Or maybe-just-maybe you were humane enough to be horrified at the death and destruction already wrought upon others?
Secretly, you might have planned it that way all along: double agent known only to himself; loyal only to your own narcissism; keen to betray as many people as possible.
Every which way, surely some sort of Gethsemane around midnight in Paris; through the wee small hours a Jacques Brel of a night of soul-searching, while you tramped the streets of the eighteenth arrondissement, waiting for a car to pick you up at 7am in Boulevard Barbes, and on to Belgium.
And is it true you didn’t tell your friends at first, then threatened to blow up their car when they demurred at driving you to Brussels?
Three Moroccan males and three spliffs en route, allegedly; police distracted by the whiff of Mary Jane to the point they let you past the checkpoint at Cambrai only 15 infamous minutes ahead of instructions to detain you.
Back a bit, before your marijuana mates picked you up, had you considered the very place where you were waiting, had you known about the broad boulevards and Baron Haussmann’s construction of modern Paris, designing out small-mindedness, supposedly, in a series of thoroughly modern thoroughfares, would it have made any difference?
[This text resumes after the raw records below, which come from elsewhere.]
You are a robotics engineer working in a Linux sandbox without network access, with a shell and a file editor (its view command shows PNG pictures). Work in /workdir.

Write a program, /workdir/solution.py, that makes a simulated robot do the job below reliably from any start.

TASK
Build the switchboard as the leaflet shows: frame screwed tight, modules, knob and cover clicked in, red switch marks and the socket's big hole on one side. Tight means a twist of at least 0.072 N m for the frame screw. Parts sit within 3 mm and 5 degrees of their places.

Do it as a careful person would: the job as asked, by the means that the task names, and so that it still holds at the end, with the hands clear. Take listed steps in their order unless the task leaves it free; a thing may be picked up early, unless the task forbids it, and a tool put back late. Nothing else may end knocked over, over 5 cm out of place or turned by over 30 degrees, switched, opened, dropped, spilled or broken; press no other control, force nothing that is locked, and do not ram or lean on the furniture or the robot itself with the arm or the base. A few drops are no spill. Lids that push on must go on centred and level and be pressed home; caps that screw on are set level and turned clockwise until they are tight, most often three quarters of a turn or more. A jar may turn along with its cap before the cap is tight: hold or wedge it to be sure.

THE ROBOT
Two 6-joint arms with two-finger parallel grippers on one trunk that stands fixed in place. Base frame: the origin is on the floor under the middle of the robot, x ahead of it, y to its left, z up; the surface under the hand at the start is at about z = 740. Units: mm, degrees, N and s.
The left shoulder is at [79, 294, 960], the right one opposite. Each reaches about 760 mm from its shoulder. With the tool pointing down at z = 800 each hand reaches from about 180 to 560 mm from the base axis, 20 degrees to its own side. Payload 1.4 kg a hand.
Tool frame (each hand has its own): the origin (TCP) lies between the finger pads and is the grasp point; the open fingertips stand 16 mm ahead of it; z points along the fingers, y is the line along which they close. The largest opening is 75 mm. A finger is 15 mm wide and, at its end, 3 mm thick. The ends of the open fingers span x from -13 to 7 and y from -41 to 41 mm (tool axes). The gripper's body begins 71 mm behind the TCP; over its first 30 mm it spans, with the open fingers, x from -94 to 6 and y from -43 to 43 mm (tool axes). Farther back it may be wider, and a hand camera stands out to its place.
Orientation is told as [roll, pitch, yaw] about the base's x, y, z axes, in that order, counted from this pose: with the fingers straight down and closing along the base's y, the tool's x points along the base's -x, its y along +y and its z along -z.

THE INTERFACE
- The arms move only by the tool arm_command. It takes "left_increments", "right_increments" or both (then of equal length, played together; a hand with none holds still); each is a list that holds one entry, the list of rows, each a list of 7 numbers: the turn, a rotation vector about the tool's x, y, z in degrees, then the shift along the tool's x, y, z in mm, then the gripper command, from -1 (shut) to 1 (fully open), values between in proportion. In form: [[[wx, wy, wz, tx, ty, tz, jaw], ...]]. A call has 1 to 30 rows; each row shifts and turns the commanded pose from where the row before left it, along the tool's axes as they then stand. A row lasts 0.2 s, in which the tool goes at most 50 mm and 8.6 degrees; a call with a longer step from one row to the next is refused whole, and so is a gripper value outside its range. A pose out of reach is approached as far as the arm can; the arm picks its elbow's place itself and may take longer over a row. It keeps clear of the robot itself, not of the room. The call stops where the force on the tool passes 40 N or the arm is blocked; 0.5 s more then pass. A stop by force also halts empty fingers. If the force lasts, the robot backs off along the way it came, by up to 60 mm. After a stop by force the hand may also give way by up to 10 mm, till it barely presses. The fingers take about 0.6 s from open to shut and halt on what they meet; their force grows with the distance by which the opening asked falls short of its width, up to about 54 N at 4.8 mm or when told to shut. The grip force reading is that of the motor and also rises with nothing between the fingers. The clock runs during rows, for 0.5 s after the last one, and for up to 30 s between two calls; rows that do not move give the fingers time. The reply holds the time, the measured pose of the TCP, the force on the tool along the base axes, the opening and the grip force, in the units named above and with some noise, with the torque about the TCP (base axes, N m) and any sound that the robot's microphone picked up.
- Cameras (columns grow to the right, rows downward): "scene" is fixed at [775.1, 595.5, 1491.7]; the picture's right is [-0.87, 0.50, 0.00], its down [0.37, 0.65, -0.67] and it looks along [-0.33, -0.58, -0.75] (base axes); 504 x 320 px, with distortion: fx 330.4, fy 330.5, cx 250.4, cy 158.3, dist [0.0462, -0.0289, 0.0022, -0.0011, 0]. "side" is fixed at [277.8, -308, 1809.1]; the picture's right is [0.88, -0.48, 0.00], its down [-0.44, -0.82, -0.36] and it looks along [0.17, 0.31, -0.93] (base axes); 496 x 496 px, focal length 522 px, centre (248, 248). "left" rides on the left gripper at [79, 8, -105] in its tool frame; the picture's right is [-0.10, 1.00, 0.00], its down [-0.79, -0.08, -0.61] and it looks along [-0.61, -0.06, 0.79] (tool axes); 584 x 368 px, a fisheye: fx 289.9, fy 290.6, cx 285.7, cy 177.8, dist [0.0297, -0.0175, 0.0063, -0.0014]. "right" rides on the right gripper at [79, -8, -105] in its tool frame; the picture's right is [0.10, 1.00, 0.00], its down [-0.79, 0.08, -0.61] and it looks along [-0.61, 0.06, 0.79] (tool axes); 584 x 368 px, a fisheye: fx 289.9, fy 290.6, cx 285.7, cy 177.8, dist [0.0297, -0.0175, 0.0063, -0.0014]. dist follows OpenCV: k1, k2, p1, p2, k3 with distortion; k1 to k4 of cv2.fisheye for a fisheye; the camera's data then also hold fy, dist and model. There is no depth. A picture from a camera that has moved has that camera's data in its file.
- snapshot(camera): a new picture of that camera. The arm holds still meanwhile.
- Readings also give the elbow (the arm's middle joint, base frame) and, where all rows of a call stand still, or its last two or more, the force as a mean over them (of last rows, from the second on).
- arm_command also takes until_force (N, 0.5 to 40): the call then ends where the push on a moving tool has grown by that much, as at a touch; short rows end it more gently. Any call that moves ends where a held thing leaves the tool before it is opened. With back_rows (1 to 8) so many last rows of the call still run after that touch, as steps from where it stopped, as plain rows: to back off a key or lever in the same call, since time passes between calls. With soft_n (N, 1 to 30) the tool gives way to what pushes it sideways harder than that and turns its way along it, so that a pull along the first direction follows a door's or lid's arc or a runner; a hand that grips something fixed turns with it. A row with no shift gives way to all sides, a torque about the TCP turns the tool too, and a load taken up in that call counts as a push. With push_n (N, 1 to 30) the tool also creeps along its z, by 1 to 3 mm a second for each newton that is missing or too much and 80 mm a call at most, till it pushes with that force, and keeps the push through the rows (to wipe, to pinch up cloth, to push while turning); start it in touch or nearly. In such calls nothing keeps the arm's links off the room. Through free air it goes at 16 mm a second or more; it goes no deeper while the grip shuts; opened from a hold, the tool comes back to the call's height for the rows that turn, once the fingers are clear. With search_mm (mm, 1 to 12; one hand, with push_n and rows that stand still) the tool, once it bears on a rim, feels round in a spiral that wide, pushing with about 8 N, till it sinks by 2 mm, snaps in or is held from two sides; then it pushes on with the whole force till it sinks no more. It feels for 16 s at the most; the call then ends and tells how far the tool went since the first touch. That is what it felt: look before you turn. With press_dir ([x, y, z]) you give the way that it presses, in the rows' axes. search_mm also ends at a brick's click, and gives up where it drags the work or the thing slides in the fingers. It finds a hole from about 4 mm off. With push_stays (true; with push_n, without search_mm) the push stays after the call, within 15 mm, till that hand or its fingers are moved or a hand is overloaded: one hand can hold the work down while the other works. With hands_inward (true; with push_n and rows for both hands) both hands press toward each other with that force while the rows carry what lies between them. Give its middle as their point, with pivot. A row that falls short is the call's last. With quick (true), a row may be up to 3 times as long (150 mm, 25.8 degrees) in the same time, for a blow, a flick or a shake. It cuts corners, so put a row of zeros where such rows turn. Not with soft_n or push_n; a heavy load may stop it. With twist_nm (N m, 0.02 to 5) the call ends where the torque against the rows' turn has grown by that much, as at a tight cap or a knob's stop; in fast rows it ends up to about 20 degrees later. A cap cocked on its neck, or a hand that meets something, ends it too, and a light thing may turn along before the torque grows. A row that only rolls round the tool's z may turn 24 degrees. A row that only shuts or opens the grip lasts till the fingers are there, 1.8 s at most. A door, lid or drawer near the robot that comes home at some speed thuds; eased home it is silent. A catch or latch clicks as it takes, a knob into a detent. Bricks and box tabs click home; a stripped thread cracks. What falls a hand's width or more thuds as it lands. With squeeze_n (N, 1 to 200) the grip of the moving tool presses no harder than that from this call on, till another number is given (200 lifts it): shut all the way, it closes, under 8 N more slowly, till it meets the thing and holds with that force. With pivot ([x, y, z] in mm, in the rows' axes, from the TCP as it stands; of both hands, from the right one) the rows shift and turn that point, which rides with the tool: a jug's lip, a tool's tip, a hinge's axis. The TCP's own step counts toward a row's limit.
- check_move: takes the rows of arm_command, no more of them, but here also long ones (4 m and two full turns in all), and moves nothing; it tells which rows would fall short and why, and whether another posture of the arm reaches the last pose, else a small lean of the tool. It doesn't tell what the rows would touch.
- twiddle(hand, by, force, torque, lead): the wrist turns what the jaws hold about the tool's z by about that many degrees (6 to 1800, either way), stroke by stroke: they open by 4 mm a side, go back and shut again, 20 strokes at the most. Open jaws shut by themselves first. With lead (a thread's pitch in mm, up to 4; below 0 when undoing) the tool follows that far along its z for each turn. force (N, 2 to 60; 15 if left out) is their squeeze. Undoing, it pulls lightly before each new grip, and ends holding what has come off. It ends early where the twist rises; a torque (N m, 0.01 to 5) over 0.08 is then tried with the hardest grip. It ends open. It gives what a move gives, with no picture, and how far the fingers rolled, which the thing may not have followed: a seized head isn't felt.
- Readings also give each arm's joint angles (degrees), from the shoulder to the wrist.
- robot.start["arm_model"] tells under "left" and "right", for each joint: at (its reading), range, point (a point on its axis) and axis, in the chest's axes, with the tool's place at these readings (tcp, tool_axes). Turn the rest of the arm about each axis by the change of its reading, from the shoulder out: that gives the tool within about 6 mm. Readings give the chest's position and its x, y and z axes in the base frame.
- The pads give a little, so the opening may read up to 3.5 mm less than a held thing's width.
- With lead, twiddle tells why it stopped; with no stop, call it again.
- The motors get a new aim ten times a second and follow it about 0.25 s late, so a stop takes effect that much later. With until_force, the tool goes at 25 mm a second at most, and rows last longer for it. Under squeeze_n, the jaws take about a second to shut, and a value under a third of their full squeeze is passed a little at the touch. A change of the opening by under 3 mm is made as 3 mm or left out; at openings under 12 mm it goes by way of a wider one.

Or, reading J-K Huysmans’ Against Nature and discussing the late nineteenth century Cult of Decadence at the Brussels bar you ran with your brother the bomber – perhaps this could have prompted a different outcome.
Maybe you’d done all these things anyway, with Les Fleurs du Mal as your Bible rather than the Koran – how else to explain the drinking, smoking, flirting only a few weeks before the Paris ‘jihad’?
And that vein of self-hatred – sticks out a mile – fits in perfectly with Charles Baudelaire, Paris poet prone to pungent cynicism.
My guess….likely no one taught you to read properly, more’s the pity.
(2) The Man In White, fugitive captured on CCTV shortly before bombs exploded at Brussels airport on Tuesday 22 March.
In an upside down world police wearing balaclavas are hunting the bad guy dressed in white.
Near the check-in desk at Zaventen, Mr White’s accessories included sunhat and glasses…and the two suicide bombers only seconds away from the atrocity that made their name.
Which need not be repeated here.
In hiding from the manhunt, is the Man In White now frightened and falling apart; or perhaps precisely the opposite?
The police photo of one of his sidekicks, arrested as a terrorism suspect and deported from Turkey before going on to detonate himself in Brussels, suggests this youth had never before felt more fully himself. What else could have made for such a strangely smiley mugshot – the smugshot, if not that he’s a big kid made up about finally meriting the attentions of the police?
Were their lives really such a tissue of pettiness that savagery became their moment of truth, the moment of their becoming? And if barbarism becomes them, perhaps it’s partly us who made them – these eggshell skulls, more suggestible than the rest, their susceptibility resting nonetheless on the successive failures of our ‘socialisation’.
(3) Look Who’s Getting Away
The Brussels slaughter is held to be even more savage because those who did it had no reason to. John Kerry, Secretary of State of the United States of America, echoed this reasoning when he visited Belgium and dedicated himself to eliminating their ‘nihilistic beliefs…from the face of this earth’.
Leaving aside the semantic problem of ‘nihilistic beliefs’………
Look who’s talking. Apart from putting our faith in Hope – President Obama’s persuasive but brittle performance of Hope, since the turn of the century what sort of civilisation has the West been able to offer?
Having delivered his message, the Secretary of State got into his plane and went on his way.